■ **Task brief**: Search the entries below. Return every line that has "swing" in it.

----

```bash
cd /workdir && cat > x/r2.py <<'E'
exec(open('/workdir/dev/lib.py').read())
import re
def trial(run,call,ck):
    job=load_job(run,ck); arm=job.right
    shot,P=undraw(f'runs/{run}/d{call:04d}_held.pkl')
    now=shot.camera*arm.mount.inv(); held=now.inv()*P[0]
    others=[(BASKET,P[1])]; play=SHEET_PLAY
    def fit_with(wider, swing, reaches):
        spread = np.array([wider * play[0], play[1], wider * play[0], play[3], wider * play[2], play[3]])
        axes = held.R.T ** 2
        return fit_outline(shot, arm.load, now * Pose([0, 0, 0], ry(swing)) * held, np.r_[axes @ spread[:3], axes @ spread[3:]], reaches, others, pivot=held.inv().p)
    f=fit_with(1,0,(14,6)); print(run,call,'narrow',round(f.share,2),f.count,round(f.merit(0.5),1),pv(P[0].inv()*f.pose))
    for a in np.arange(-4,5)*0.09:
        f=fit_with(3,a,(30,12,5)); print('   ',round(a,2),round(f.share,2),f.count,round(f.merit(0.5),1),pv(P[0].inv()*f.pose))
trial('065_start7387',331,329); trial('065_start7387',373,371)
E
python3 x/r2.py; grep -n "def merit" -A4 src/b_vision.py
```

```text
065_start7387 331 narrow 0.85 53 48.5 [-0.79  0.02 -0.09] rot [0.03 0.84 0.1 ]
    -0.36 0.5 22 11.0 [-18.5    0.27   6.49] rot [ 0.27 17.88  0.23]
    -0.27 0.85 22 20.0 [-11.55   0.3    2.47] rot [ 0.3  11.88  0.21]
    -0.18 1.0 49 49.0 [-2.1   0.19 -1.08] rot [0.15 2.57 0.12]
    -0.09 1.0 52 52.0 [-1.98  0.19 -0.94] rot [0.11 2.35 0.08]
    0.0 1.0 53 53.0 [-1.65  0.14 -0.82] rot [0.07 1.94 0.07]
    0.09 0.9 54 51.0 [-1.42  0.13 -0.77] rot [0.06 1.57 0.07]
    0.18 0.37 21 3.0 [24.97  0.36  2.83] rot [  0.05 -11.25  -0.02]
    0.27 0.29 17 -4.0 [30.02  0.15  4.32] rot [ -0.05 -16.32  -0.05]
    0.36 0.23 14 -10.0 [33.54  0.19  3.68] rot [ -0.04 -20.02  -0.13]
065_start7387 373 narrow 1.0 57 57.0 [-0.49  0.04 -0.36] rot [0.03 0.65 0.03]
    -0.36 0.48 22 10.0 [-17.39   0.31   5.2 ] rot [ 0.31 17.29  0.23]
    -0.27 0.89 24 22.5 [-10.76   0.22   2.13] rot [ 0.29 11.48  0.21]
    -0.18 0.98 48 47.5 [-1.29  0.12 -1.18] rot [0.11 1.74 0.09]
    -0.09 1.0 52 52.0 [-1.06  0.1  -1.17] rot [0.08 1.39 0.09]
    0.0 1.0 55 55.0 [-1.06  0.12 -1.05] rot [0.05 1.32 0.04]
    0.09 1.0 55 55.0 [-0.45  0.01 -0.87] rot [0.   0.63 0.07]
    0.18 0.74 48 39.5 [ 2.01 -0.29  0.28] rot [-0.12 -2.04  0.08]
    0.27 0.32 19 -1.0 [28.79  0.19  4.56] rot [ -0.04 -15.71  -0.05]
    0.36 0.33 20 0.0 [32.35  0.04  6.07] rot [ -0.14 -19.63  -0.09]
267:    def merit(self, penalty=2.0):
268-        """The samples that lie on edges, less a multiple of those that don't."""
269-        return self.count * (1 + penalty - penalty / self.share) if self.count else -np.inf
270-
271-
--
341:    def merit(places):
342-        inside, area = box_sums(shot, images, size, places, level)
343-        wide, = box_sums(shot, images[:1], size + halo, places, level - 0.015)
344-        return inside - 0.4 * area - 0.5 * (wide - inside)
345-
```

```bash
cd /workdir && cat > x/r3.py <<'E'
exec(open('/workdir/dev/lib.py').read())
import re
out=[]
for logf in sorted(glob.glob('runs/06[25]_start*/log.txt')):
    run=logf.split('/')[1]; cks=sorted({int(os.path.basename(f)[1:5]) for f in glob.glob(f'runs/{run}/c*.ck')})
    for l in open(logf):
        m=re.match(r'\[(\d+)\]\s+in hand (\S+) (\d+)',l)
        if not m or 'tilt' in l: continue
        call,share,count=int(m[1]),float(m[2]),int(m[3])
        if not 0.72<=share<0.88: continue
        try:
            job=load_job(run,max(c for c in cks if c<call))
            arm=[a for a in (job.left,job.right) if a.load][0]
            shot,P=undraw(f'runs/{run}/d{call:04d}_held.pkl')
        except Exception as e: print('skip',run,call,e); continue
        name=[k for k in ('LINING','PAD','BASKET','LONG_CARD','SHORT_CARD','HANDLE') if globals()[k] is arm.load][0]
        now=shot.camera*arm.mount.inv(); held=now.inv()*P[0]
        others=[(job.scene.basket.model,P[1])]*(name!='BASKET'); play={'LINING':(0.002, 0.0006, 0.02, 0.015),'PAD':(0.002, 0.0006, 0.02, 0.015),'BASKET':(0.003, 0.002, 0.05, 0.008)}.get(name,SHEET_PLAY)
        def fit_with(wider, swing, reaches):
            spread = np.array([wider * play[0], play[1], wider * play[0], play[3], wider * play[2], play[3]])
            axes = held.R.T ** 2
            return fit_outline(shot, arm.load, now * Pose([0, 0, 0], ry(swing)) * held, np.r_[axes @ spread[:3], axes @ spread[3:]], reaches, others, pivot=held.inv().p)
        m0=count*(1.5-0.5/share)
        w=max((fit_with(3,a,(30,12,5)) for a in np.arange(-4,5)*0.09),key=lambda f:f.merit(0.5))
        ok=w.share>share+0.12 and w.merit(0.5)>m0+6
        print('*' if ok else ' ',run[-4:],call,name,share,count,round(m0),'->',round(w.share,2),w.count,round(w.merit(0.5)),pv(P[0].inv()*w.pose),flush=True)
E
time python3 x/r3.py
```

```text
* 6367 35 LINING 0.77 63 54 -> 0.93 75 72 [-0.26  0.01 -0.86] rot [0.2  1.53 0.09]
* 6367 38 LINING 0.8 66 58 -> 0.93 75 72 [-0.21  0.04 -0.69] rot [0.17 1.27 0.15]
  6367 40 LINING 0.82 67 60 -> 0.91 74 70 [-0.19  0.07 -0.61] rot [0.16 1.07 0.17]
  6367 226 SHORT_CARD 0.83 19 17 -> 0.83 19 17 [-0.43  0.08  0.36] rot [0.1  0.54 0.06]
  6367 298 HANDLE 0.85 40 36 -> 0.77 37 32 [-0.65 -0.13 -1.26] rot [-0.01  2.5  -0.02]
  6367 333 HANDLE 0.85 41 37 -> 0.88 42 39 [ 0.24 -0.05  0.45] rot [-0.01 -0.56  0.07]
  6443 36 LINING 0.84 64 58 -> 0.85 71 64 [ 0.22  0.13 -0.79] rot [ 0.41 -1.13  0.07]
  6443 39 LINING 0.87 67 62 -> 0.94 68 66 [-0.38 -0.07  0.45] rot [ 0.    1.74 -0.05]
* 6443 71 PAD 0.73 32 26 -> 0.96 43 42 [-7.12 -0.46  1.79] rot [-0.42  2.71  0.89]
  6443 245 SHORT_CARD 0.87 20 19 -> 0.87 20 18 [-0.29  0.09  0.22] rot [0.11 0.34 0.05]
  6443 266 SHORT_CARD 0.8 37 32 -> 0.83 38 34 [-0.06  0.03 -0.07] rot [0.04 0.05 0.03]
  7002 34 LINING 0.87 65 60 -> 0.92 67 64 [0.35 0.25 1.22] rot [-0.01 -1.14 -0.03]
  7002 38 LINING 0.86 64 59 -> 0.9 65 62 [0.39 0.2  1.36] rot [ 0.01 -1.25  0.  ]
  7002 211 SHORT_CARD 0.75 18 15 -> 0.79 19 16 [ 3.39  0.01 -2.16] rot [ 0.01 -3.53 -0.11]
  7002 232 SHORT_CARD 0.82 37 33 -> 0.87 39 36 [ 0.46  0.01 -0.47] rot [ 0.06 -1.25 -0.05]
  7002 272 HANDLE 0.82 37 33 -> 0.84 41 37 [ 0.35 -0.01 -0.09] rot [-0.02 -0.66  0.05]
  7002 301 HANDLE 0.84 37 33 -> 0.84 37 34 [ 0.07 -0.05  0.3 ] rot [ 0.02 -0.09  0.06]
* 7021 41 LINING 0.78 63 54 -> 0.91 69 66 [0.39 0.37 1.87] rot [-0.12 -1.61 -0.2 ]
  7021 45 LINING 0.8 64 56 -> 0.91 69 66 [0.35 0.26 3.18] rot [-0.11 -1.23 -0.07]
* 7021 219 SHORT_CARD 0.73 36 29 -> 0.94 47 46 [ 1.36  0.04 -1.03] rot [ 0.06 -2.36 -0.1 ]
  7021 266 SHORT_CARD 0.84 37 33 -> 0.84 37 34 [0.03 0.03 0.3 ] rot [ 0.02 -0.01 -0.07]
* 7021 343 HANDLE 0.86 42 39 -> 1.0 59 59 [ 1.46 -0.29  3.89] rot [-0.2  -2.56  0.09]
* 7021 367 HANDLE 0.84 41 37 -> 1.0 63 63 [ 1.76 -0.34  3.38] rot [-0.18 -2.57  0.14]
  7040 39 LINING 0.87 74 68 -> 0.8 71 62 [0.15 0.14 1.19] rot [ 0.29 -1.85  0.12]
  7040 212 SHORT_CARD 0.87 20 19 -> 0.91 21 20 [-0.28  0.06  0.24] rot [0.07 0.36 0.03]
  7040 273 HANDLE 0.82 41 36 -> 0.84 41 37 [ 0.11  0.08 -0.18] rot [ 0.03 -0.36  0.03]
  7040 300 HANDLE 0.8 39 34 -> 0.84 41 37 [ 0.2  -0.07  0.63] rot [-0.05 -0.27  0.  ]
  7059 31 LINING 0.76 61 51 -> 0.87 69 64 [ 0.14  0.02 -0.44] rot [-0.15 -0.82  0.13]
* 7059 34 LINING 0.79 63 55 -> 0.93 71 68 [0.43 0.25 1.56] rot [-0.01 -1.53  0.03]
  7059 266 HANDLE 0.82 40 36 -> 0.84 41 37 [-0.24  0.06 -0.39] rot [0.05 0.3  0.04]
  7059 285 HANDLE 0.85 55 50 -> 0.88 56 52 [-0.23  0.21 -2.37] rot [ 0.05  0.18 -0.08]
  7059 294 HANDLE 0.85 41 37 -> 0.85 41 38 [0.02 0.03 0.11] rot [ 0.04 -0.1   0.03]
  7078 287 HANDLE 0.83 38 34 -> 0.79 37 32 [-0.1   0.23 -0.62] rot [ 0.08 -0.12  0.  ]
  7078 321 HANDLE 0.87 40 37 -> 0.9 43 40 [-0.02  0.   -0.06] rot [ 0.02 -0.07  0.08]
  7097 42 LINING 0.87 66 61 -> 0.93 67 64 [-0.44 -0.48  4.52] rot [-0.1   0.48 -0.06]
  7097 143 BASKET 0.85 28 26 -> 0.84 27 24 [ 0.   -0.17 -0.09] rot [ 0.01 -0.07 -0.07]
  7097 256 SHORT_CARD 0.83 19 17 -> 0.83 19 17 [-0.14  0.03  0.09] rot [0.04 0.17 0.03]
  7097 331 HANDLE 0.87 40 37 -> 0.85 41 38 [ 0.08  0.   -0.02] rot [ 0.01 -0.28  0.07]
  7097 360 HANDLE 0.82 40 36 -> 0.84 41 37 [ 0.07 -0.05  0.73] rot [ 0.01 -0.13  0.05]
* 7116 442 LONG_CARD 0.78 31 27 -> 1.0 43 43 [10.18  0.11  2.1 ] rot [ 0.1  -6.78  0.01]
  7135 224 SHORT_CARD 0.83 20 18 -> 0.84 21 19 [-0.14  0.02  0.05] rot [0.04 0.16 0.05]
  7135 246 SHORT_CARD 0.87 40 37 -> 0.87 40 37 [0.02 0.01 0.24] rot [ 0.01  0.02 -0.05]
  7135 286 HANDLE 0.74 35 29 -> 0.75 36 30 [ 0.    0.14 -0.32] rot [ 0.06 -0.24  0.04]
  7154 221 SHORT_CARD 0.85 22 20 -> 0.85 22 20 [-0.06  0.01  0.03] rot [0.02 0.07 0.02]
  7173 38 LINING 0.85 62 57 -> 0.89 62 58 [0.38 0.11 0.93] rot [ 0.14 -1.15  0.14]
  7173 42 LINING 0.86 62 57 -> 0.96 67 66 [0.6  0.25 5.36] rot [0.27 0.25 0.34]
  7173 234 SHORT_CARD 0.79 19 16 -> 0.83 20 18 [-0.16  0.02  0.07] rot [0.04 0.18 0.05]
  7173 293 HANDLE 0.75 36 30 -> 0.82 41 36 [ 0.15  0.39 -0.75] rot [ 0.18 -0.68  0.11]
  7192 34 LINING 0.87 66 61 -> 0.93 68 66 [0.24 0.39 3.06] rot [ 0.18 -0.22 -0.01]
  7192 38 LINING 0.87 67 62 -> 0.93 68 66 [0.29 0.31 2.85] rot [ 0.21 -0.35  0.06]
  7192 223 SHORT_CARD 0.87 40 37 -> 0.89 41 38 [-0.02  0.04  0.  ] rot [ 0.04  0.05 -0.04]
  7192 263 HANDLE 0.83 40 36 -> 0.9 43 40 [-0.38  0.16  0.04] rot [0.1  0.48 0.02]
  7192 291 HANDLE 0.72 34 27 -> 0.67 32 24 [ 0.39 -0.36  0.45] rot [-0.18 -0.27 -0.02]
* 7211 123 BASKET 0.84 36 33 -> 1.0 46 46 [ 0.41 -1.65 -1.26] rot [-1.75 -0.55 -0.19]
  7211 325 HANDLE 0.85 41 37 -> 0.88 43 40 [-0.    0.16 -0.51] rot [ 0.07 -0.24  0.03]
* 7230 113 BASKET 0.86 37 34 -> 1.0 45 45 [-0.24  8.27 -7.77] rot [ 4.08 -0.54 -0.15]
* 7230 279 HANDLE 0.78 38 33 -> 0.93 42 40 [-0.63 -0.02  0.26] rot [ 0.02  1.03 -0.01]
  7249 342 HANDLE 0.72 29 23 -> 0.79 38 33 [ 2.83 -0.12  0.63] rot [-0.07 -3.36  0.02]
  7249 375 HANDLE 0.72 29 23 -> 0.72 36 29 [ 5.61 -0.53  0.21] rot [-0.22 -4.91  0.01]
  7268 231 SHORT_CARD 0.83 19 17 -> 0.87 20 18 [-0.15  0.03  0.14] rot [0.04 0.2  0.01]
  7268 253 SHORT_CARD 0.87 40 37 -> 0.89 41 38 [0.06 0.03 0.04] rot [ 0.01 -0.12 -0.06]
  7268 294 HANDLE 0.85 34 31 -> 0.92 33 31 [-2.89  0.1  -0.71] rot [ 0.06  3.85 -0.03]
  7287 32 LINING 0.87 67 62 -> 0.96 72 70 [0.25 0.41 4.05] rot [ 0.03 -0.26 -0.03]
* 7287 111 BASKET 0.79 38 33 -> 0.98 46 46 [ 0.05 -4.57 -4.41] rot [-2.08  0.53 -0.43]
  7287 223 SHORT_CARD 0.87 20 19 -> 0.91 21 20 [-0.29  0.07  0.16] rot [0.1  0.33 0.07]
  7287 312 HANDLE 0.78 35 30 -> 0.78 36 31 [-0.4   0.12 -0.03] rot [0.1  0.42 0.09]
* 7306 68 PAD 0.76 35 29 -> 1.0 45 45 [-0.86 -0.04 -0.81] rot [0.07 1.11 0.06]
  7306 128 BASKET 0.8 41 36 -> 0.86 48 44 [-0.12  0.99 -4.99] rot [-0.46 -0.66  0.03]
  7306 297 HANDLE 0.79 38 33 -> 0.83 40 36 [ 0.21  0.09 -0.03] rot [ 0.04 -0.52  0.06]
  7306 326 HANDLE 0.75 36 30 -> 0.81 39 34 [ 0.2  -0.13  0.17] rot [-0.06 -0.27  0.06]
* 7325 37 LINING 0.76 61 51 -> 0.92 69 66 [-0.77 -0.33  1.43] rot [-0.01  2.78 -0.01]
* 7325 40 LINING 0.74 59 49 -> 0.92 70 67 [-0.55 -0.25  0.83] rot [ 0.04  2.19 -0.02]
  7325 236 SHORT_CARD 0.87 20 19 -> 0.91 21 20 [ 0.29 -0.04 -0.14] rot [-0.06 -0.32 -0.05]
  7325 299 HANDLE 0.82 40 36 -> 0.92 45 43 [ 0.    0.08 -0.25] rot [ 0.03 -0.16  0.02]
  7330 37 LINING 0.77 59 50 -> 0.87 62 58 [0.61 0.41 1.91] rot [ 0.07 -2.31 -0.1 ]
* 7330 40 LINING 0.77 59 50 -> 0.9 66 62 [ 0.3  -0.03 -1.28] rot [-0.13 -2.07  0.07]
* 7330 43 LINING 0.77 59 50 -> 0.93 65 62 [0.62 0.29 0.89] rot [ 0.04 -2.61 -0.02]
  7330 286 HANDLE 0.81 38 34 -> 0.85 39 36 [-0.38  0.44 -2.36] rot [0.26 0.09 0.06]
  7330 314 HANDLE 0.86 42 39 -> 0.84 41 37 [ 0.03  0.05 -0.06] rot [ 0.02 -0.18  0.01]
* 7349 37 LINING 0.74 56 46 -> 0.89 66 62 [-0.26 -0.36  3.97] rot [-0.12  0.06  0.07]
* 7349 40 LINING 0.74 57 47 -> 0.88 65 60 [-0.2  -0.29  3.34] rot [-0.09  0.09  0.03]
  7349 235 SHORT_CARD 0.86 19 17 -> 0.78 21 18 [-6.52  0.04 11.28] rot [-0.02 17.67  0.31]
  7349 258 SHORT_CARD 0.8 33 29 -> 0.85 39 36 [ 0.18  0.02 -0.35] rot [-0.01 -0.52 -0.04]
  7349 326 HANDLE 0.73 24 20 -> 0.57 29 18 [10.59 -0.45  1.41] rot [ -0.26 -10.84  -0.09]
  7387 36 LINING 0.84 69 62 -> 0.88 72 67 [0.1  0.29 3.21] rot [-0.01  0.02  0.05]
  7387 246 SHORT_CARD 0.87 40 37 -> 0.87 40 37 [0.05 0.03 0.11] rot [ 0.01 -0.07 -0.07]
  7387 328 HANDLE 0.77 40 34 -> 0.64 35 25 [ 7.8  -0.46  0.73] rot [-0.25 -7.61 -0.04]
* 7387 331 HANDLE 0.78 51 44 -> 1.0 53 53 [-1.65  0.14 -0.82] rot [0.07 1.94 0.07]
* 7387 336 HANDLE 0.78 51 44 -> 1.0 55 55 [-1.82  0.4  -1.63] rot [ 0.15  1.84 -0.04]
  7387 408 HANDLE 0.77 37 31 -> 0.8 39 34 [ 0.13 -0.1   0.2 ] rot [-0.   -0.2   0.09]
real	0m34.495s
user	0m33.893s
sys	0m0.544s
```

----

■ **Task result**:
    def fit_with(wider, swing, reaches):
        return fit_outline(shot, arm.load, now * Pose([0, 0, 0], ry(swing)) * held, np.r_[axes @ spread[:3], axes @ spread[3:]], reaches, others, pivot=held.inv().p)
        def fit_with(wider, swing, reaches):
            return fit_outline(shot, arm.load, now * Pose([0, 0, 0], ry(swing)) * held, np.r_[axes @ spread[:3], axes @ spread[3:]], reaches, others, pivot=held.inv().p)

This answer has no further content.